After he graduated from Batesville High, Kramer headed for DePauw, but he first got into journalism when he sat out a little more than a year from DePauw and worked as city editor at the Greensburg Daily News.
The news bug bit. Back at DePauw, Kramer became editor of The DePauw (Indiana’s oldest and, it boasts, “coolest” college paper) and was a contemporary of fellow DePauw student Bernard Kilgore, who would later help revolutionize The Wall Street Journal.
After finishing his degree at DePauw, Kramer worked at the Atascadero News in California and then did circulation work in California, first for Pacific Publishing in San Francisco and then for The Wall Street Journal.
As he worked his way back east, Kramer was publisher of the Daily News in Rockford, Ill., for a year and then moved to Chicago for another year of work in advertising.
The year 1935 brought a move to the nation’s capital and a move back to news for Kramer. For nine years, Kramer headed The Wall Street Journal’s Washington bureau.

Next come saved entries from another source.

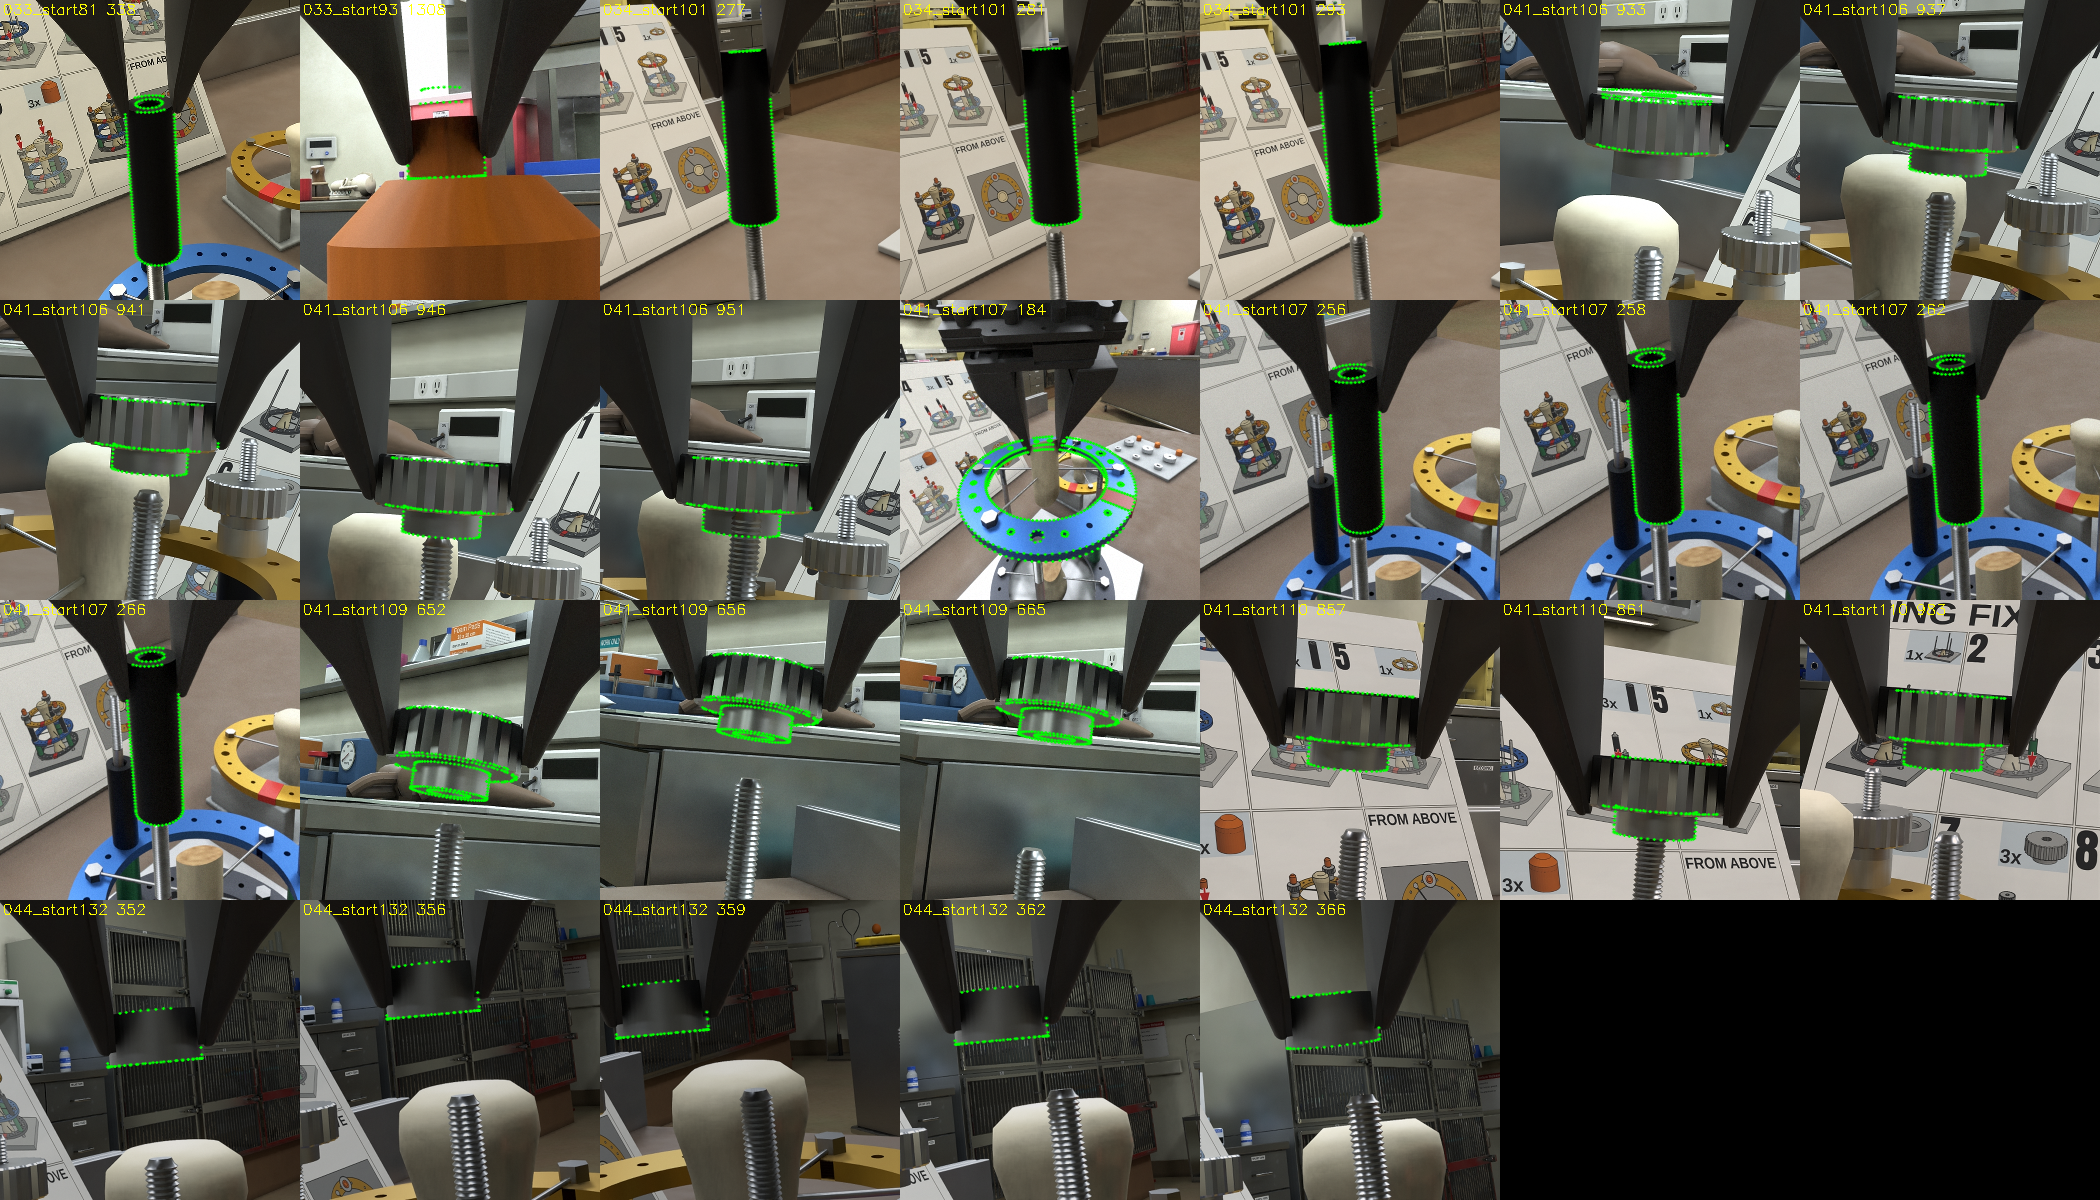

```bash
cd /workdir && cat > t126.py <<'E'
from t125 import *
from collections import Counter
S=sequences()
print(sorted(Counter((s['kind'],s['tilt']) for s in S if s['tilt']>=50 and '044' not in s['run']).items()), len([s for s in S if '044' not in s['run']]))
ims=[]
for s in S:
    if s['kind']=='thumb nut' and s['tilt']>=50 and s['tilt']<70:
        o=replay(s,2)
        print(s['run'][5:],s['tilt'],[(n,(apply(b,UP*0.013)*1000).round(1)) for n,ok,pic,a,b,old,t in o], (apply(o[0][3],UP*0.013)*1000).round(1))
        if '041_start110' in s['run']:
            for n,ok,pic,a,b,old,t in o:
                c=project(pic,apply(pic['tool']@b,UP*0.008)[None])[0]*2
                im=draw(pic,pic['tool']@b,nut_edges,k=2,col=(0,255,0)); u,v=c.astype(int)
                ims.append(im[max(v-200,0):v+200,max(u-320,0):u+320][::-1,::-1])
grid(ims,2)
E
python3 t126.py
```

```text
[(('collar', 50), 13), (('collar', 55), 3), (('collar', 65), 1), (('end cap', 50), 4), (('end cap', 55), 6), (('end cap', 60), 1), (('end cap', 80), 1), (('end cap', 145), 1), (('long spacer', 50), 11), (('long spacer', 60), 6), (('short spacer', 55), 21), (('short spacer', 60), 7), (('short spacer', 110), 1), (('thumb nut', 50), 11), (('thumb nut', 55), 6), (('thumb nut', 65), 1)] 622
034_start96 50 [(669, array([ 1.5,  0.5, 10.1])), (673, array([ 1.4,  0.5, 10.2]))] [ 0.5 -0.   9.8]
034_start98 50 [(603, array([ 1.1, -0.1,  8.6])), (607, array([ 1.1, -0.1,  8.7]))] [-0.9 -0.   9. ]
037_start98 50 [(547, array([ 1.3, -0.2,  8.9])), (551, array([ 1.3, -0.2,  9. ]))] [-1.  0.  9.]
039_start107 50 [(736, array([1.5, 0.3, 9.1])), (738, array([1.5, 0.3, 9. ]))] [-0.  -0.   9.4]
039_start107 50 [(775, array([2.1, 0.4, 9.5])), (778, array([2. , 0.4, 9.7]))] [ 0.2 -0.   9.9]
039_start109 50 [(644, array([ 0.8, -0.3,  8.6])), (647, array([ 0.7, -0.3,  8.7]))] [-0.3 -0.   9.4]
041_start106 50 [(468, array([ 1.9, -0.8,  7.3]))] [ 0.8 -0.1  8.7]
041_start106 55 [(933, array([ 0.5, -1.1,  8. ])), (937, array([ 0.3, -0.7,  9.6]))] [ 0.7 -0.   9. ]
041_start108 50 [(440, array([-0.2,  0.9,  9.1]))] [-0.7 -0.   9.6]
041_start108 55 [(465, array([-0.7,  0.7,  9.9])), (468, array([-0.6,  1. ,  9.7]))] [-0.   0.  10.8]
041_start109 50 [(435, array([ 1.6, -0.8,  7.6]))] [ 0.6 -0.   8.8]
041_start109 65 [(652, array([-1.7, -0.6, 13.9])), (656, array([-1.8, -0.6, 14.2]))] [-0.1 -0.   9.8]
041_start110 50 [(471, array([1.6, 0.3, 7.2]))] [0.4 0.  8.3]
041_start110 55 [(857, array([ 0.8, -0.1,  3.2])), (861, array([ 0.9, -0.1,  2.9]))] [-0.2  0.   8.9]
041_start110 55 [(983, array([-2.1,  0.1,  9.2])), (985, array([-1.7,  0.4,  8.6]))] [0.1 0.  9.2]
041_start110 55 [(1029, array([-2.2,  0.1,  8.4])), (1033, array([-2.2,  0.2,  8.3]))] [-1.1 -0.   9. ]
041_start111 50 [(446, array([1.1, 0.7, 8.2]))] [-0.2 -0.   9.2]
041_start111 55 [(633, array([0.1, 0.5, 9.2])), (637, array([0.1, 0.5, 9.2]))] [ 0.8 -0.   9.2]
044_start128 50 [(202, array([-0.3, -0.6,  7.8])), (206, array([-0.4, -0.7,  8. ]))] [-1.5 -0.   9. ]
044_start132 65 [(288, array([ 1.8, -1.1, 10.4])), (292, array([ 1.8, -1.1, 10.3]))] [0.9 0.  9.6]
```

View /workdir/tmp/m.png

During the war, Kramer left journalism again briefly to work for the Automotive Council for War Production and then for the American Iron and Steel Institute. In both jobs, he specialized in terminating wartime contracts and disposing of surplus properties.
It was at the end of those jobs that McGraw sought Kramer out for the Business Week job. Today, on the verge of the 21st century, it is hard to imagine life in the late’40s and the decade of the ’50s – the post-war optimism, the booming economy, the changing technology, the transformation in lifestyles. And even Kramer, who seems to have been nothing if not a practical man, at least once looked, wide-eyed, into a crystal ball.
“In 10 years,” he said in a 1957 interview with The Indianapolis Star, “we are going to have the biggest boom in the history of the country…. From 1963 on, there will be one of the biggest outpourings of new products ever conceived. Newly developed turbine engines for automobiles, all-plastic houses, wearing apparel of paper, personal helicopters! Buck Rogers, but not so really Buck Rogers because it’s not a dream. It’s going to happen.” Well, maybe the personal helicopters thing didn’t happen, but he wasn’t far off on most of that observation.
The year 1957, by the way, was the same year that Kramer received an honorary doctorate of letters degree from DePauw, his alma mater.
Kramer himself? Listen to this paragraph about him in a profile Indianapolis Star writer Jane Allison produced in September 1957:
“Kramer is a solidly sandy looking man, whose generally brown apparel and brown tortoise shell glasses contribute even more to his overall sandy impression. He has a slow, still very-much-Indiana speech inflection and an unexpected, but all-pervading laugh from which he usually seems reluctant to part.” (Sandy? Generally brown? Oh, well, it was the’50s.)
In its retirement farewell to him, Business Week called him a “professional Hoosier,” who, like Kilgore at The Wall Street Journal, had done big things in the biggest of U.S. cities covering news about the biggest of the world’s economies.
Despite the glow of the big city, Kramer remained a proud member of the Sons of Indiana and saw his Batesville upbringing provide him lasting value and produce instant kinships.
“The chief Hoosier attribute that I have is in dealing with people,” Kramer told The Star’s Allison in 1957. “We’re all essentially gregarious. We like to meet people. And I think it’s quite an asset in business, as well as social life. I’m always meeting Hoosiers everywhere I go. But I wouldn’t know they were Hoosiers [if] we hadn’t gotten to talking. I just couldn’t have been more delighted when I was chatting away with a couple of fellows in Istanbul two years ago, only to discover one of them had graduated from Rose Poly [now Rose-Hulman Institute of Technology and the other from I.U.”